A. O. Smith Corporation (NYSE:AOS) shares are up more than 16.44% this year and recently increased 1.26% or $0.62 to settle at $49.72. Big 5 Sporting Goods Corporation (NASDAQ:BGFV), on the other hand, is down -11.20% year to date as of 09/10/2019. It currently trades at $2.30 and has returned 35.29% during the past week.
A. O. Smith Corporation (NYSE:AOS) and Big 5 Sporting Goods Corporation (NASDAQ:BGFV) are the two most active stocks in the Industrial Electrical Equipment industry based on today’s trading volumes. Investor interest in the two stocks is clearly very high, but which is the better investment? To answer this question, we will compare the two companies across growth, profitability, risk, and valuation metrics, and also examine their analyst ratings and insider activity trends.
The ability to grow earnings at a compound rate over time is a crucial determinant of investment value. Analysts expect AOS to grow earnings at a 6.40% annual rate over the next 5 years. Comparatively, BGFV is expected to grow at a -6.54% annual rate. All else equal, AOS’s higher growth rate would imply a greater potential for capital appreciation.
A high growth rate isn’t necessarily valuable to investors. In fact, companies that overinvest in low return projects just to achieve a high growth rate can actually destroy shareholder value. Profitability and returns are a measure of the quality of a company’s business and its growth opportunities. We’ll use EBITDA margin and Return on Investment (ROI) to measure this., compared to an EBITDA margin of 2.29% for Big 5 Sporting Goods Corporation (BGFV). AOS’s ROI is 22.90% while BGFV has a ROI of -0.10%. The interpretation is that AOS’s business generates a higher return on investment than BGFV’s.Cash Flow
The value of a stock is simply the present value of its future free cash flows. AOS’s free cash flow (“FCF”) per share for the trailing twelve months was +0.41. Comparatively, BGFV’s free cash flow per share was +1.13. On a percent-of-sales basis, AOS’s free cash flow was 2.11% while BGFV converted 0% of its revenues into cash flow. This means that, for a given level of sales, AOS is able to generate more free cash flow for investors.

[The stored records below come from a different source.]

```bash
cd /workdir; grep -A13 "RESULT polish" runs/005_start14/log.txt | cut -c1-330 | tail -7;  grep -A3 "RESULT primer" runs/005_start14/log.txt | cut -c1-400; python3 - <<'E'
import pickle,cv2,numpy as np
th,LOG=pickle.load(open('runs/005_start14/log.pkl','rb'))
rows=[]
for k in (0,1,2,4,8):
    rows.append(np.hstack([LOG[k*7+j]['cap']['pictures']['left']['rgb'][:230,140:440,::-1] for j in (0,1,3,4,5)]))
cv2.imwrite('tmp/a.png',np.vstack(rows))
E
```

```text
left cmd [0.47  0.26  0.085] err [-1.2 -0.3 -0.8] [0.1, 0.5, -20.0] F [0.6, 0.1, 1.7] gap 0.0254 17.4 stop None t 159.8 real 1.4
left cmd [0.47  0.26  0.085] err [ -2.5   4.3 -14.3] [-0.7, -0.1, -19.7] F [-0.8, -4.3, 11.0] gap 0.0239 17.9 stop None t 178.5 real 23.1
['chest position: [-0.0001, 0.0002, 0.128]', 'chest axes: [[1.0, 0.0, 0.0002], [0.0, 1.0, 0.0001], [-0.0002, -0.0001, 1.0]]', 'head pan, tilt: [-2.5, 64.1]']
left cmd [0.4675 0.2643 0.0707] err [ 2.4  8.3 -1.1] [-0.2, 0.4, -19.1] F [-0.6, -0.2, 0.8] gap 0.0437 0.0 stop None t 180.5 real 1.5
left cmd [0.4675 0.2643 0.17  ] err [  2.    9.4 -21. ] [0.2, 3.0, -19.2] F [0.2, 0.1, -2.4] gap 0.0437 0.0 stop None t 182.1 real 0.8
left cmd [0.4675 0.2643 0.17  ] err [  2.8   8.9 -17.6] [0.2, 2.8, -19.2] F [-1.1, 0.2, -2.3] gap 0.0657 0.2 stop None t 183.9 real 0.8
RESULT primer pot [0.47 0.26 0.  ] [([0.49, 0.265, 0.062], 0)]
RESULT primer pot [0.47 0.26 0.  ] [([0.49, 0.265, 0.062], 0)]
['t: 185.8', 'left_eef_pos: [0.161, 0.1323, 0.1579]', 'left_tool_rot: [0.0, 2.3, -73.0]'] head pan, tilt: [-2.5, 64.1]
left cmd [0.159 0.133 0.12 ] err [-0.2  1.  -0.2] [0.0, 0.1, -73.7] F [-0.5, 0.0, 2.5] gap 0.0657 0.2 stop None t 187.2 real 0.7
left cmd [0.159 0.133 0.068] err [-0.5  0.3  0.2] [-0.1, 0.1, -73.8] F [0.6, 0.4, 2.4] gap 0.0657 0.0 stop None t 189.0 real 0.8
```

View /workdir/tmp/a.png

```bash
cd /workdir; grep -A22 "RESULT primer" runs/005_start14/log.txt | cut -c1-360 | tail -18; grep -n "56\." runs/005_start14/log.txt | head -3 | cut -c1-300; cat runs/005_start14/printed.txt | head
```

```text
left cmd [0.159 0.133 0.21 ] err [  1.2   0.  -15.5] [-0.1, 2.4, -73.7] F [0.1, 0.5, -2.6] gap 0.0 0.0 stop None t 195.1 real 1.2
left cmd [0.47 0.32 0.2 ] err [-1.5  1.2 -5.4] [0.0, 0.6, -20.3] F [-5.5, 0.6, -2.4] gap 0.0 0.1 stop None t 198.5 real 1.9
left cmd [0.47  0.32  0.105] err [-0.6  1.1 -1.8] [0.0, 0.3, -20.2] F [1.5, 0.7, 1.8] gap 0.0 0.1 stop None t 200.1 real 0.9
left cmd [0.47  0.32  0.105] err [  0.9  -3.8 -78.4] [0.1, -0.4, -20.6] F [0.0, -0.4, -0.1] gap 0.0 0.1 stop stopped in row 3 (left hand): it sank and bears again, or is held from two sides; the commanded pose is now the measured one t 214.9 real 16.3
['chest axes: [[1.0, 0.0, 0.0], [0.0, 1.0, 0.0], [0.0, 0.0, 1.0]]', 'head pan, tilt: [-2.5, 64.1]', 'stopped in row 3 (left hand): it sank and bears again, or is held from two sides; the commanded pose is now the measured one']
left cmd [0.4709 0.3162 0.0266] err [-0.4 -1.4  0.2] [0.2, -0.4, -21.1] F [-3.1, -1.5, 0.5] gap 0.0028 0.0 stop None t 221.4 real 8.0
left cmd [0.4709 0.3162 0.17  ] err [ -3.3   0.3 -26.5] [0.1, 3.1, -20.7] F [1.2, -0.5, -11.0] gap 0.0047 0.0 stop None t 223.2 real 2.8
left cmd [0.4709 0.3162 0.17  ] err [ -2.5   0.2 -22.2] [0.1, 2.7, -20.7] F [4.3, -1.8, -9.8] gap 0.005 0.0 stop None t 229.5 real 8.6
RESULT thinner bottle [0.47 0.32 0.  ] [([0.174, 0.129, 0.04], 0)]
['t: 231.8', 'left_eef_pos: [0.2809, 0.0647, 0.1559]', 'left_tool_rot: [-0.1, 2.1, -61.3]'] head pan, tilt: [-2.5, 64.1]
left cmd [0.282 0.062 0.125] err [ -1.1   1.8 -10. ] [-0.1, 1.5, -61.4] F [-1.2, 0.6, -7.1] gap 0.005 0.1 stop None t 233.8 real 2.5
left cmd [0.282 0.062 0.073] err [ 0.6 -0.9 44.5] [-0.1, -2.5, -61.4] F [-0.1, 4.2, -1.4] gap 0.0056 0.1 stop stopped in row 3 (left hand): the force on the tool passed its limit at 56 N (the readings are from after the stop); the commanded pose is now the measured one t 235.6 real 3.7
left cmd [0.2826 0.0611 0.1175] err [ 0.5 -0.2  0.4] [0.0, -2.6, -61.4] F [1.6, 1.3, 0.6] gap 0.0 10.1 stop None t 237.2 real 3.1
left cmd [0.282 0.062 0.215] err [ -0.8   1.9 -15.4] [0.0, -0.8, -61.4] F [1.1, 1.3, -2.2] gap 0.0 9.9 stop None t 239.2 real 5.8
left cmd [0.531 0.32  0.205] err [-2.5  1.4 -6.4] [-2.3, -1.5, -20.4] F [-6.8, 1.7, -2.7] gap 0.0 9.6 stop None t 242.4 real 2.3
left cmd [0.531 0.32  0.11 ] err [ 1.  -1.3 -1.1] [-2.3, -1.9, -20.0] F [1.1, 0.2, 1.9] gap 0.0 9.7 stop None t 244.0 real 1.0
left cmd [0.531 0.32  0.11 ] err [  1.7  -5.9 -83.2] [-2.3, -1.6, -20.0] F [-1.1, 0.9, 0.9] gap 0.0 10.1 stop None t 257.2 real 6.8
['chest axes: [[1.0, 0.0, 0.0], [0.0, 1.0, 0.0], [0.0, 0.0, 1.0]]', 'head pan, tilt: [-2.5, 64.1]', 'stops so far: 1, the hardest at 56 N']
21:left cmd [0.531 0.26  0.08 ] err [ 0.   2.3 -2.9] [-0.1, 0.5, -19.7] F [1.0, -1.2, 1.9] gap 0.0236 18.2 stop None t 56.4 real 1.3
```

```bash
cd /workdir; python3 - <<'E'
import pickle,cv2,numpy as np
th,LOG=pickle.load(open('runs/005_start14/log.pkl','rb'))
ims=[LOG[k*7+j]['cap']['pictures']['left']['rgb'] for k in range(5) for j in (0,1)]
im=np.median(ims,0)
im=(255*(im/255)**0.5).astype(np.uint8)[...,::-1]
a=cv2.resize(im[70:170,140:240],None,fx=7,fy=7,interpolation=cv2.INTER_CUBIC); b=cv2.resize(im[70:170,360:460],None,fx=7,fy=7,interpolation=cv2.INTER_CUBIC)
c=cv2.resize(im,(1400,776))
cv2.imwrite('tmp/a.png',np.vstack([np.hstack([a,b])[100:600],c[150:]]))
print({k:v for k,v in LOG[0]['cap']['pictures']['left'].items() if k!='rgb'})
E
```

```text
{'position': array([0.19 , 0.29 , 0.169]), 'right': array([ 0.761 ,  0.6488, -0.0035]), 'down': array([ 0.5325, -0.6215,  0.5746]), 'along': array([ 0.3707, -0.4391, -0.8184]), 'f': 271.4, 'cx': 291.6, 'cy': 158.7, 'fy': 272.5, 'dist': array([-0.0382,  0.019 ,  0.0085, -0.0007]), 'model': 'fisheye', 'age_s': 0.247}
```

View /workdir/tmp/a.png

Liquidity and leverage ratios measure a company’s ability to meet short-term obligations and longer-term debts. AOS has a current ratio of 2.20 compared to 1.50 for BGFV. This means that AOS can more easily cover its most immediate liabilities over the next twelve months. AOS’s debt-to-equity ratio is 0.21 versus a D/E of 0.39 for BGFV. BGFV is therefore the more solvent of the two companies, and has lower financial risk.Valuation
AOS trades at a forward P/E of 18.48, a P/B of 4.81, and a P/S of 2.64, compared to a forward P/E of 13.53, a P/B of 0.28, and a P/S of 0.05 for BGFV. AOS is the expensive of the two stocks on an earnings, book value and sales basis. Given that earnings are what matter most to investors, analysts tend to place a greater weight on the P/E.

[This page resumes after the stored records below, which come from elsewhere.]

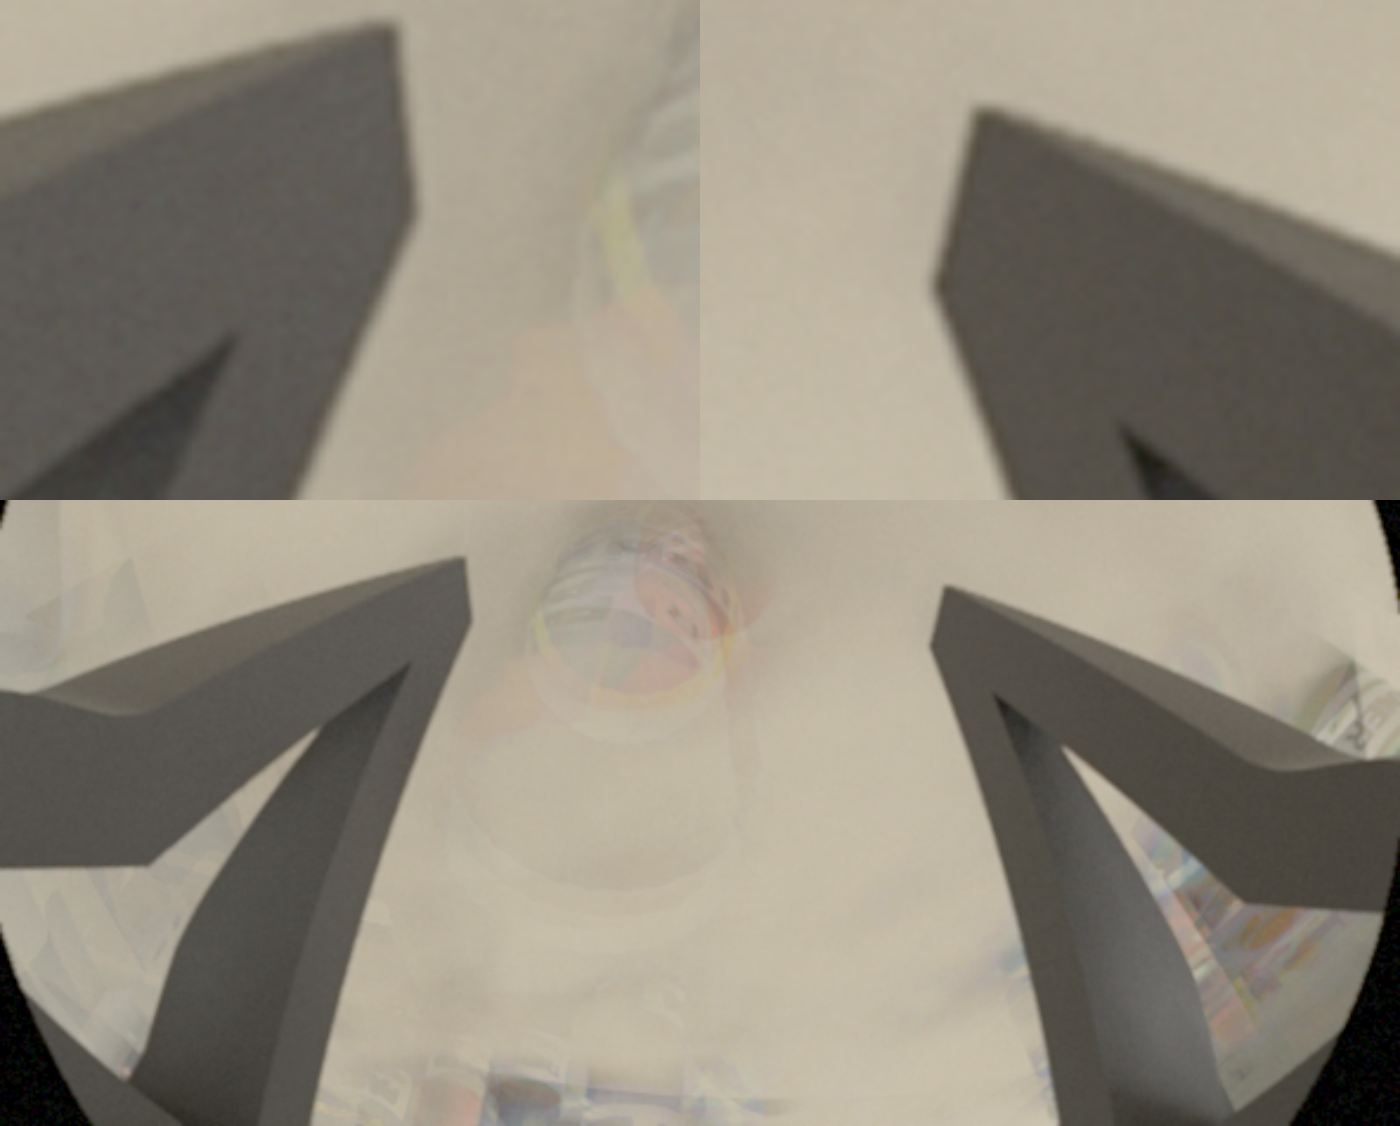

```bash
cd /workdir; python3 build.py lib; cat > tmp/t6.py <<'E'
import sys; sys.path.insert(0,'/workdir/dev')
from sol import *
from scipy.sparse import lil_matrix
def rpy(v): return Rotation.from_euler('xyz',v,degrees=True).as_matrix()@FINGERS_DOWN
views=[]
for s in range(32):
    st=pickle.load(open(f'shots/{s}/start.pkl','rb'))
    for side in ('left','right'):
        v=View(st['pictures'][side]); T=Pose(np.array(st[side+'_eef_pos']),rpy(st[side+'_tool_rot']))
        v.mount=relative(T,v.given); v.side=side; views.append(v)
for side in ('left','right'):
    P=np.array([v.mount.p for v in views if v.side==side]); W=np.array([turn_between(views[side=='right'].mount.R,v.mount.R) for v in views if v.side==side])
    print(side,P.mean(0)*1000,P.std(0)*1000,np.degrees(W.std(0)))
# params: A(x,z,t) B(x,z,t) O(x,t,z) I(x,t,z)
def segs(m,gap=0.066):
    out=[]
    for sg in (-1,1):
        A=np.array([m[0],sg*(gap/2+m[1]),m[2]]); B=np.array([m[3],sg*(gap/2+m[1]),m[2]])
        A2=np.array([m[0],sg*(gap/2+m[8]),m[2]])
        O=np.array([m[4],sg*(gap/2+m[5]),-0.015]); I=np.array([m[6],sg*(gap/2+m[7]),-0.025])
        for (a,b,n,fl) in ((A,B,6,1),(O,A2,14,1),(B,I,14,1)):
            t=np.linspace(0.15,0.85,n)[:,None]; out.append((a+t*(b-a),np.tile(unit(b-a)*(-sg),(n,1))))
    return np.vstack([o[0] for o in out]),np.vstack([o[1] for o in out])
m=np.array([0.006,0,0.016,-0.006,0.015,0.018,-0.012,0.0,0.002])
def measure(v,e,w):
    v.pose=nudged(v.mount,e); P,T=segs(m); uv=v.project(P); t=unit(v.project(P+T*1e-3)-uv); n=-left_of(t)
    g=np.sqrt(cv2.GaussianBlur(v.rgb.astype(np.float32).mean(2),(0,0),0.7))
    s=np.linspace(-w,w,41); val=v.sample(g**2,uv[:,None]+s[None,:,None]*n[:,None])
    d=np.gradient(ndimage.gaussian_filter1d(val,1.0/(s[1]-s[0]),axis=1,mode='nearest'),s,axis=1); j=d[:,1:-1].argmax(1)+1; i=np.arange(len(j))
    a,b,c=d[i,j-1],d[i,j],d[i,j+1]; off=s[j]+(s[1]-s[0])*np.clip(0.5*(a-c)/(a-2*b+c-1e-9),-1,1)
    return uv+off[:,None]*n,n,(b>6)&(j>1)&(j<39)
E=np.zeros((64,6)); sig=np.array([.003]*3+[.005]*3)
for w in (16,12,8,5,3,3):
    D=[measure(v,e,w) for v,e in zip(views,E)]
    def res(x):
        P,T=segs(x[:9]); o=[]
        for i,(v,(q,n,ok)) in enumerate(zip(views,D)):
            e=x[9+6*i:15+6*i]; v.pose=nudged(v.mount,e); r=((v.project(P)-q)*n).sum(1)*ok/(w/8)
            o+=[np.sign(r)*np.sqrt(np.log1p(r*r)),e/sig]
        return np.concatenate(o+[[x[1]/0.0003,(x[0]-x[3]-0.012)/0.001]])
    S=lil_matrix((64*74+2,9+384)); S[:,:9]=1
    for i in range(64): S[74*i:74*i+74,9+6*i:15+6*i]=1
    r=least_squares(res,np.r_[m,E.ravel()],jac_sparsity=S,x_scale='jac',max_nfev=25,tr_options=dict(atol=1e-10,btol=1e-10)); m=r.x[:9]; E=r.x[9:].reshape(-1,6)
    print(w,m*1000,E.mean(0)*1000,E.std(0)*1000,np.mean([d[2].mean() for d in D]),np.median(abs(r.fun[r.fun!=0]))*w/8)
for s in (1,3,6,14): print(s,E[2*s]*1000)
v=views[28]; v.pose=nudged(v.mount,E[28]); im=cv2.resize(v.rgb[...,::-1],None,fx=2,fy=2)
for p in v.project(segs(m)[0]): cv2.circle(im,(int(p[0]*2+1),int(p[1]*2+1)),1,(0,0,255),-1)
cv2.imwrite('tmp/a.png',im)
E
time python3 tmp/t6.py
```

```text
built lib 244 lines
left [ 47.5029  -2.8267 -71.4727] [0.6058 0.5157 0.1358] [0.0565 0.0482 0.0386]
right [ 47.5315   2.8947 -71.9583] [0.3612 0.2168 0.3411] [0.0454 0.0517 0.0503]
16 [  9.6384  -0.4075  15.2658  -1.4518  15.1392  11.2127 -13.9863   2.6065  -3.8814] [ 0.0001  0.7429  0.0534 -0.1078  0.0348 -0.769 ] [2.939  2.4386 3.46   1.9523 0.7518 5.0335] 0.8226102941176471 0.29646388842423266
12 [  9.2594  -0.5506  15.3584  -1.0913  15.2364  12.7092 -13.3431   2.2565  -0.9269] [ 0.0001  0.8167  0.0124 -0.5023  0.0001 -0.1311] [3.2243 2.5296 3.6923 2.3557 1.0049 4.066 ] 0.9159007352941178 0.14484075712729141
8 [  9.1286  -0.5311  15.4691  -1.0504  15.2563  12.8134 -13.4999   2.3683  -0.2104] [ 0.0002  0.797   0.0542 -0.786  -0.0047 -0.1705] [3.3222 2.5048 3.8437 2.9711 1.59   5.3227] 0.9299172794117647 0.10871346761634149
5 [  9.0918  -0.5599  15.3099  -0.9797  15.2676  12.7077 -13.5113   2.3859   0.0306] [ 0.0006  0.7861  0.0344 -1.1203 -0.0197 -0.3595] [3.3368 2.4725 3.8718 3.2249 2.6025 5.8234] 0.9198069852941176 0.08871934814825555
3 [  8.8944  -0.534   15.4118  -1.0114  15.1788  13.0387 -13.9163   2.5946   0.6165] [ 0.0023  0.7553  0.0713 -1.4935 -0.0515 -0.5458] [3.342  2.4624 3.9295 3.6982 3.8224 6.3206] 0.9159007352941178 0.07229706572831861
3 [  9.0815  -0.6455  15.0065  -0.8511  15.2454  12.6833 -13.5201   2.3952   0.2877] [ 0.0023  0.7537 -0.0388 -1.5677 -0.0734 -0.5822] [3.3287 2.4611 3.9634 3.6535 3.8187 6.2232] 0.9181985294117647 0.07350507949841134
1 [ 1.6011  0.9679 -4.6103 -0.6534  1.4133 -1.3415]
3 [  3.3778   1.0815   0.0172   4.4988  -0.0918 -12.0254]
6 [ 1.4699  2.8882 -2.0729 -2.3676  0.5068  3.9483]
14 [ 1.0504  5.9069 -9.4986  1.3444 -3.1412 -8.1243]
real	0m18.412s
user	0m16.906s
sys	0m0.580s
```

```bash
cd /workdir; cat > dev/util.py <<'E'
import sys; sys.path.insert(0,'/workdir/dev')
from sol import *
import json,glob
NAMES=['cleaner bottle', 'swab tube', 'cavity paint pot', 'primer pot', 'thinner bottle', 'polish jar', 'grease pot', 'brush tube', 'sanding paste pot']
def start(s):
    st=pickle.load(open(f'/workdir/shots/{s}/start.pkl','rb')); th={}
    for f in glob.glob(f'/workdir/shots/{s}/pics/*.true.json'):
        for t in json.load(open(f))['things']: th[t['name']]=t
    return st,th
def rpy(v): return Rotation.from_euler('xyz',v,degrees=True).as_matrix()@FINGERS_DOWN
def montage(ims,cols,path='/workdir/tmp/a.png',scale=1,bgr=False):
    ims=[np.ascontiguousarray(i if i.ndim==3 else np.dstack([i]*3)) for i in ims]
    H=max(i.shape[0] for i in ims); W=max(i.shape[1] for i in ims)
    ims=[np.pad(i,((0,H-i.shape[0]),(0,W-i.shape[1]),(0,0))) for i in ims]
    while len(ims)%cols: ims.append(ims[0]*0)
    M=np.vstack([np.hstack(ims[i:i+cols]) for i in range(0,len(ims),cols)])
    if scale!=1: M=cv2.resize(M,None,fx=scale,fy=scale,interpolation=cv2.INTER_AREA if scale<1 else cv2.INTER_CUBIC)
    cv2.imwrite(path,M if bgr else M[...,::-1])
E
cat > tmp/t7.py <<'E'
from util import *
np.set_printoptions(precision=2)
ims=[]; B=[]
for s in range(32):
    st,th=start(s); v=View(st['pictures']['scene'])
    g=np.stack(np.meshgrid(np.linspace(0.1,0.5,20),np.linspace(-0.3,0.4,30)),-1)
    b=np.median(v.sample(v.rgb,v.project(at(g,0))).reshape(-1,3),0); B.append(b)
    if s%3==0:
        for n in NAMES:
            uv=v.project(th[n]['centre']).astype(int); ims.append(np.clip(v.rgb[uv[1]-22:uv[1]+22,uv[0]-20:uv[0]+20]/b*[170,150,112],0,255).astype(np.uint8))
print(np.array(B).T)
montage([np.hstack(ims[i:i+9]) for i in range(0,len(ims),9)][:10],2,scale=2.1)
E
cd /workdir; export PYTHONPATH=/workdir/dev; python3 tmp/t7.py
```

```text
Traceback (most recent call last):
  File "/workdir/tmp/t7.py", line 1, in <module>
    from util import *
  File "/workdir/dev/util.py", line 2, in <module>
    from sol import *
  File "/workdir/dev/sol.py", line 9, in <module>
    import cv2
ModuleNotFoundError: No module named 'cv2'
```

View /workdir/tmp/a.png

Analyst Price Targets and Opinions
A cheap stock is not necessarily a value stock. Most of the time, a stock is cheap for good reason. A stock only has value if the current price is substantially below the price at which it should trade in the future. AOS is currently priced at a -5.89% to its one-year price target of 52.83. Comparatively, BGFV is -54% relative to its price target of 5.00. This suggests that BGFV is the better investment over the next year.
Risk and Volatility
To gauge the market risk of a particular stock, investors use beta. Stocks with a beta above 1 are more volatile than the market as a whole. Conversely, a beta below 1 implies below average systematic risk. AOS has a beta of 1.51 and BGFV’s beta is 0.52. BGFV’s shares are therefore the less volatile of the two stocks.Insider Activity and Investor Sentiment
The analysis of insider buying and selling trends can be extended to the aggregate level. Short interest, which represents the percentage of a stock’s tradable shares currently being shorted, captures what the market as a whole feels about a stock. AOS has a short ratio of 4.78 compared to a short interest of 16.48 for BGFV. This implies that the market is currently less bearish on the outlook for AOS.

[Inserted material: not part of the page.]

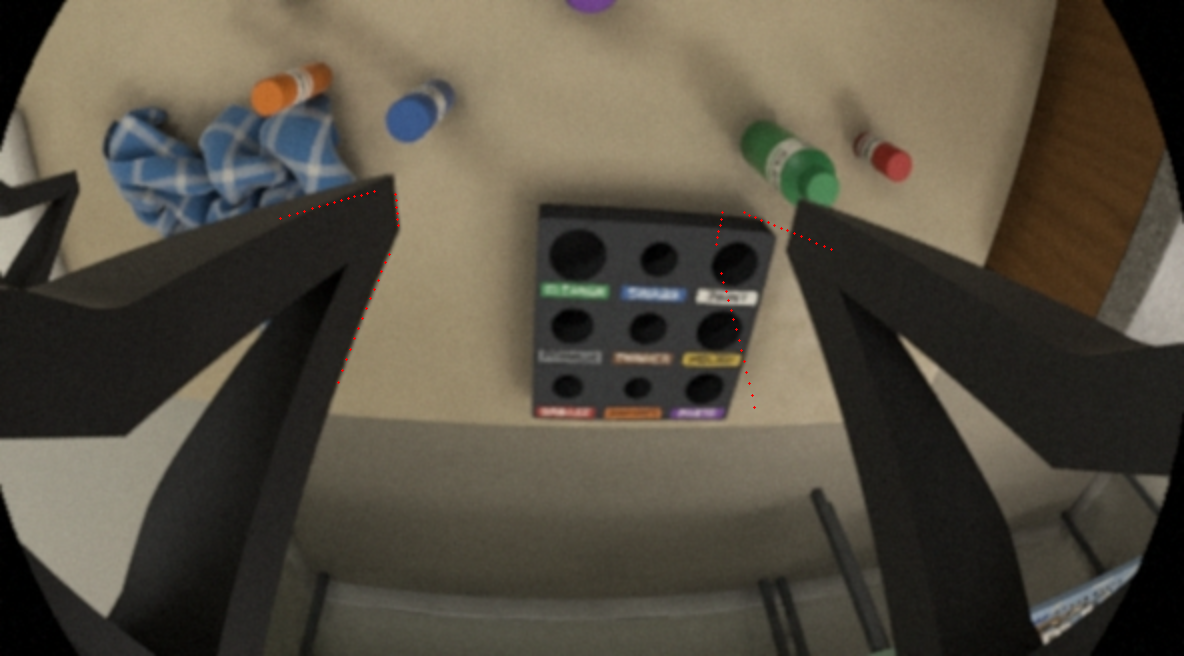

A. O. Smith Corporation (NYSE:AOS) beats Big 5 Sporting Goods Corporation (NASDAQ:BGFV) on a total of 8 of the 14 factors compared between the two stocks. AOS is growing fastly, is more profitable, generates a higher return on investment, has a higher cash conversion rate, higher liquidity and has lower financial risk. Finally, AOS has better sentiment signals based on short interest.